At this point we assume that $\Gt$ is also torsion-free. We can then set 
 $\G = \Gt$ for simplicity. Then the action
\gf\ becomes an infinite expansion in $\bf y$'s, with each vertex being constructed out of covariant expressions, like the curvatures, 
their covariant derivatives, 
the covariant derivatives of ${\pi}$ and so on, all at the point $q$. 
Similarly, 
the boundary observables $f (q(0))$ etc. become the expansions in 
$\bf y$ whose coefficients are 
nothing but the iterated (and symmetrized) covariand derivatives of $f$ at the point $q$.
The action now has the form:
$$
S = S_{0} + I  \ldots, 
$$
where 
$$
S_{0} = \int {\bf p}_i d{\bf y}^i + {\bf p}_i \star d {\bf h}^i + fermions
$$
and $I$ is the rest (containting $\pi$). We now expand $e^{-S}$ in $I$.
The important feature of the interaction density ${\CL}$, 
$ I = \int {\CL} $ is that it obeys the descend relations $
\{ Q, {\CL} \} = d{\CO}^{(1)}$ for some $1$-forms ${\CO}_k$.

 

Let us vary the correlation function
\crfnsp\ with respect to $\Gt$. It brings down the extra terms of the form $
\int \{ Q, {\d} R \} , R = {\nabla}_i{\d \Gt}^j_{kl}  {\bf y}^i d{\bf y}^k \star {\bf p}_j {\bf \chi}^l  + \ldots\}$. Normally we would use the fact that $Q$ is a symmetry of the theory to pull $Q$ off this term to make it act on the rest of the correlation function. This operation will convert the integrals
$$
{1\over k!} \int \langle \{ Q, R \} (z)  {\CL} (w_1) \ldots {\CL} (w_k) \rangle
$$
into
$$
{1\over k!} \int \langle R (z) \sum_{i =1}^{k} d {\CO} (w_i) 
\prod_{j \neq i} {\CL} (w_j) \rangle
$$
The total derivative $d{\CO}$ would make the integrated correlation
function vanish if  there were no boundaries in the integration domain.
There are two kinds of boundaries: $w_i \to w_j$ and $w_i \to $ the boundary of the worldsheet. We argue in \toappear\ that these boundary contributions are non-zero, thus providing the mechanism for non-decoupling of the $Q$-exact terms, needed for covariantization.

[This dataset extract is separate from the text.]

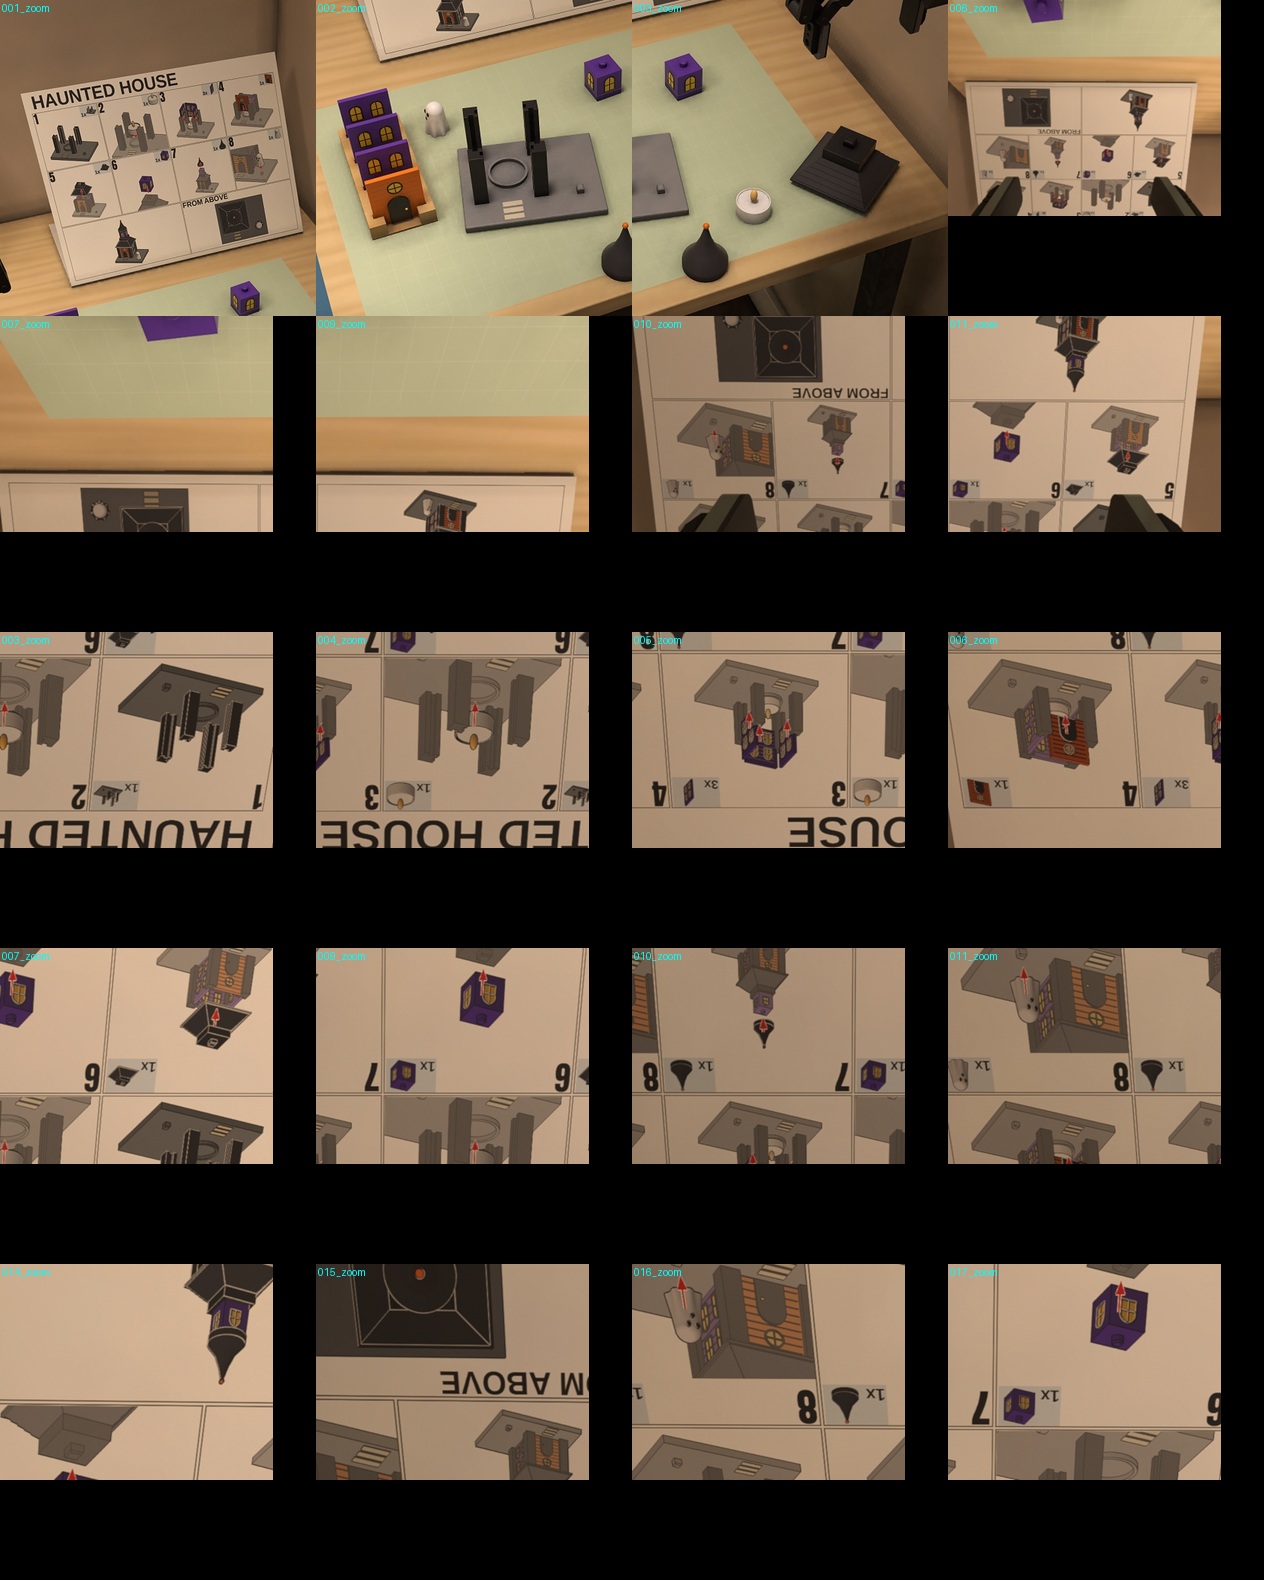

In the next subsections we shall not keep these $\G$-dependent terms, instead we shall analyze the currents and the charges generating the target space diffeomorphisms and will see the origin of the non-covariance of the original star product from a slightly different yet related perspective.







\newsec{The symmetries of bulk and boundary theories}

\subsec{Generalities on quantum symmetries in the bulk}


Recall that, in ordinary theories, the quantum global symmetry is
generated by a current $J_{V}$ that is conserved \eqn\ordin{ d
J_{V}=0}(inside correlation functions). Moreover the quantum
action of the global symmetry on the observable $\CO(x)$ inserted
at point $x$ is given by the  insertion of the expression $$
\int_{S(x,r)} J_V $$ under the correlator: \eqn\ordact{\lim_{r \to
0}  \la \int_{S(x,r)} J_{V} {\CO} (x) \ra = \la {\d}_{V} {\CO}(x)
\ra .} Here $S(x,r)$ is the set of points $y$ such that the
distance between $x$ and $y$ equals $r$, and $r \to 0$.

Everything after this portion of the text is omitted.